Le projet scientifique

Le projet scientifiqueThématique 3

Processus mentaux et contrôle sensorimoteur

Cette thématique étudie le rôle des habiletés cognitives et du contrôle sensorimoteur sur la performance, la rééducation des fonctions motrices et la prévention des blessures. Les projets de recherche et les ressources humaines proviennent des trois sites géographiques du LIBM. Chaque projet s’intègre dans une ligne thématique pérenne et s’appuie sur un financement en cours ou fera l’objet d’une demande à venir. Cet axe comprend 3 analyses complémentaires associant recherche fondamentale et appliquée :

i) Fondements neurophysiologiques et effets thérapeutiques de l’imagerie motrice

ii) Excitabilité corticospinale et plasticité du contrôle sensorimoteur

iii) Interactions entre tâches cognitives et fonction posturale.

 

  1. 1.    Fondements neurophysiologiques et effets thérapeutiques de l’imagerie motrice

L’imagerie motrice est une thématique prioritaire. Les précédents contrats ont permis d’en comprendre le rôle pour améliorer les performances sportives et faciliter le recouvrement des fonctions motrices après lésion centrale ou périphérique. Nous évaluons les capacités d’imagerie et suivons la qualité du travail mental par enregistrement en temps réel des corrélats physiologiques de l’imagerie (Collet et al., 2011). Ces méthodes et outils vont nous permettre de détailler les fondements neurophysiologiques et d’étudier la plasticité cérébrale induite par l’imagerie motrice, consécutivement à son utilisation thérapeutique en complément de la rééducation classique.
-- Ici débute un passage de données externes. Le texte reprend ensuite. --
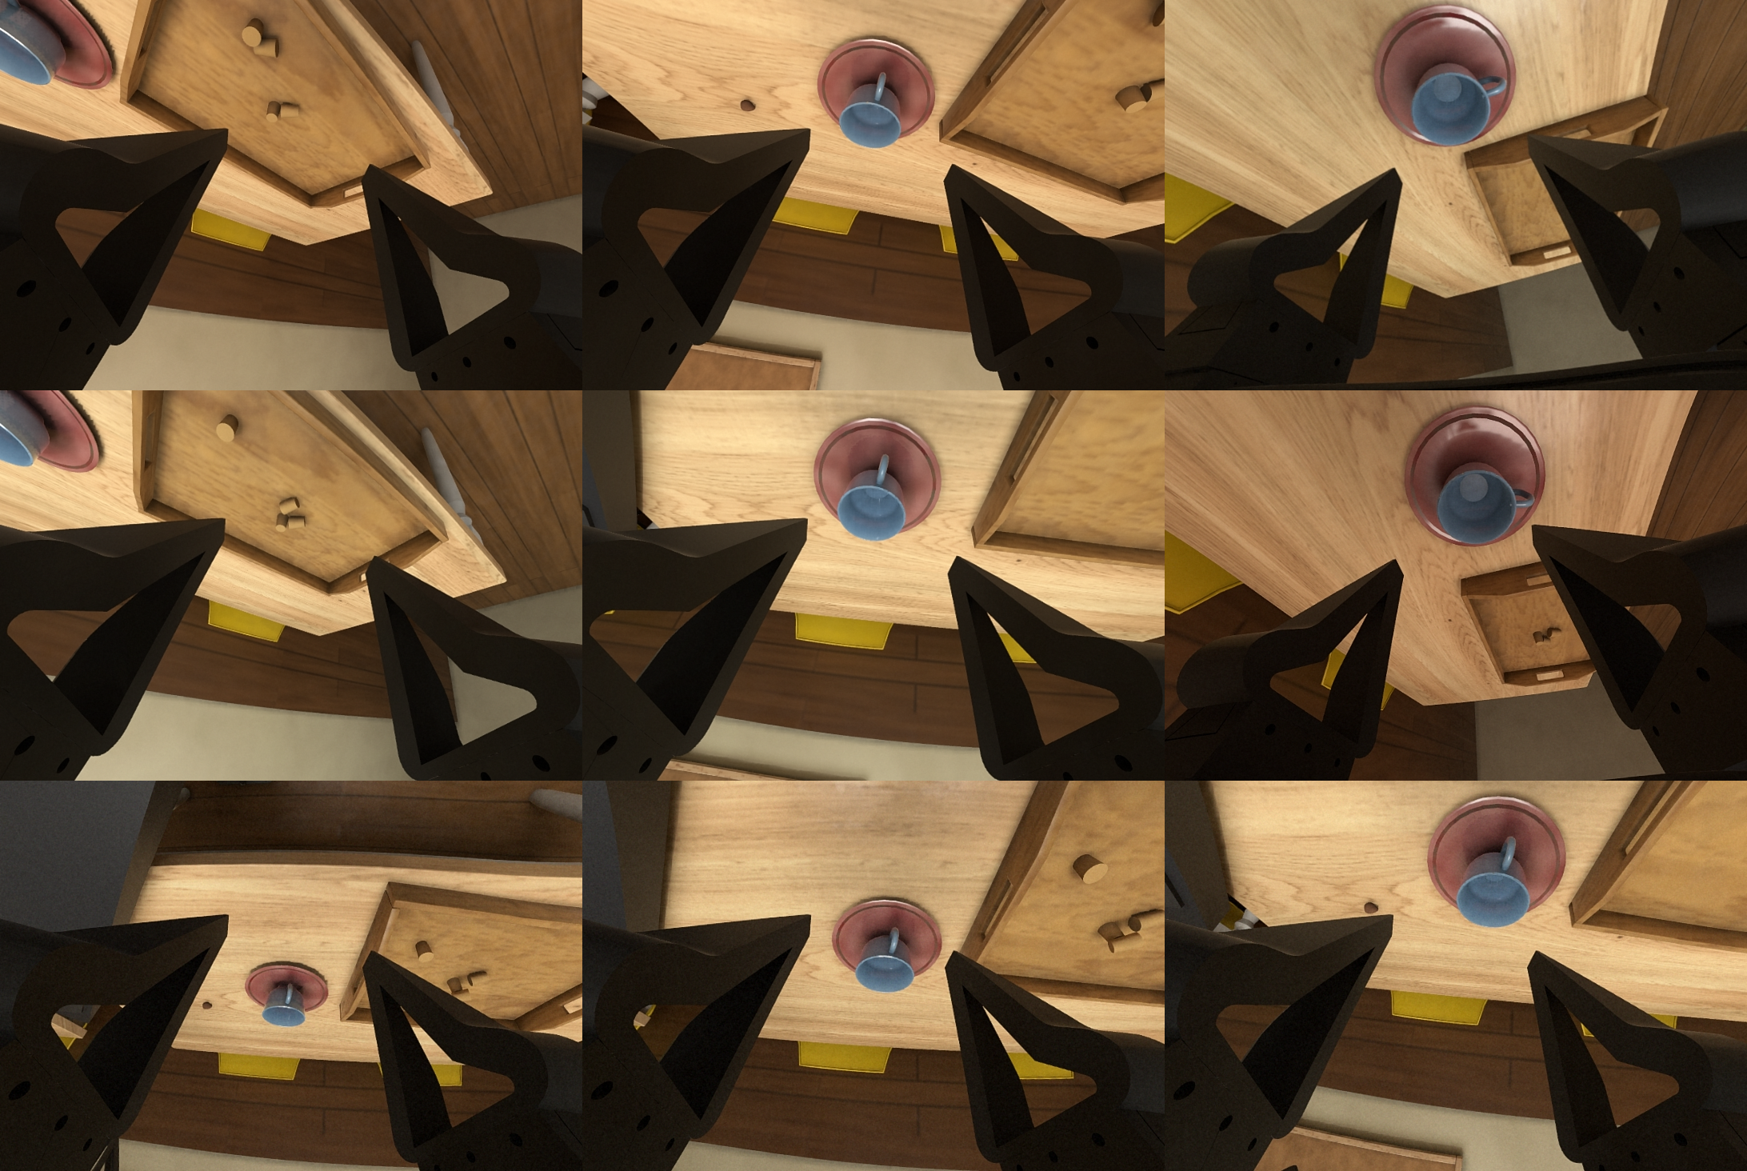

            Mieux comprendre les processus impliqués dans l’inhibition de la commande motrice lors de la représentation d’un mouvement est un enjeu de recherche fondamentale (Guillot et al., 2012). L’objectif est d’identifier les régions corticales et sous-corticales impliqués dans l’inhibition de la commande et de comprendre leurs interactions par des analyses avancées de connectivité fonctionnelle (Collaboration CERMEP de Lyon). L’IRMf et la MEG seront des méthodes privilégiées pour identifier les activations chez des sujets sains, comparativement à des patients dont l’inhibition de la commande motrice n’est plus utile (personnes amputées et paralysées). La tétraplégie avait constitué un bon modèle d’étude durant le précédent contrat (Di Rienzo et al., 2014a). Enfin, la plasticité cérébrale induite par la pratique de l’imagerie motrice (qui stimule activement les réseaux du système moteur) devra également permettre l’étude des processus de consolidation des apprentissages après un entraînement mental. Pour cela, nous associerons des méthodologies d’investigation scientifique complémentaires (enregistrement d’indices neurovégétatifs, stimulations magnétique ou à courant continu) ainsi que des indices comportementaux pour évaluer l’efficacité du travail mental.

 

            Parallèlement, nous étudierons l’intérêt de compléter la rééducation classique par l’imagerie motrice chez des sujets immobilisés (Di Rienzo et al., 2014b) : patients atteints d’une lésion ou dégénérescence centrale (atteinte médullaire), de lésions périphériques (amputation transtibiale, chirurgie orthopédique avec pose d’une prothèse), ou d’incapacités motrices temporaires (entorses, fractures) qui affectent le système locomoteur. L’apport de l’imagerie motrice au recouvrement des fonctions posturales et motrices constituera un sujet de recherche appliquée, en collaboration avec des cliniciens français et étrangers. La population vieillissante permettra d’étudier l’évolution des capacités d’imagerie et le rôle préventif du travail par imagerie motrice en tant que facteur limitant de la perte d’autonomie et de prévention des chutes (Saimpont et al., 2013). L’intégrité des dynamiques cérébrales lorsque les programmes moteurs sont entretenus par la pratique mentale durant des périodes d’immobilisation et la réorganisation vicariante des réseaux devenus fonctionnellement inutiles à la suite d’une lésion constitueront des projets de recherche centraux menés en collaboration avec des équipes médicales (Hôpital Henri Gabrielle, Clinique Médico-Chirurgicale de Réadaptation des Massues, Centre Albert Trillat de Lyon) et des universités partenaires (Universités de Montréal et Laval).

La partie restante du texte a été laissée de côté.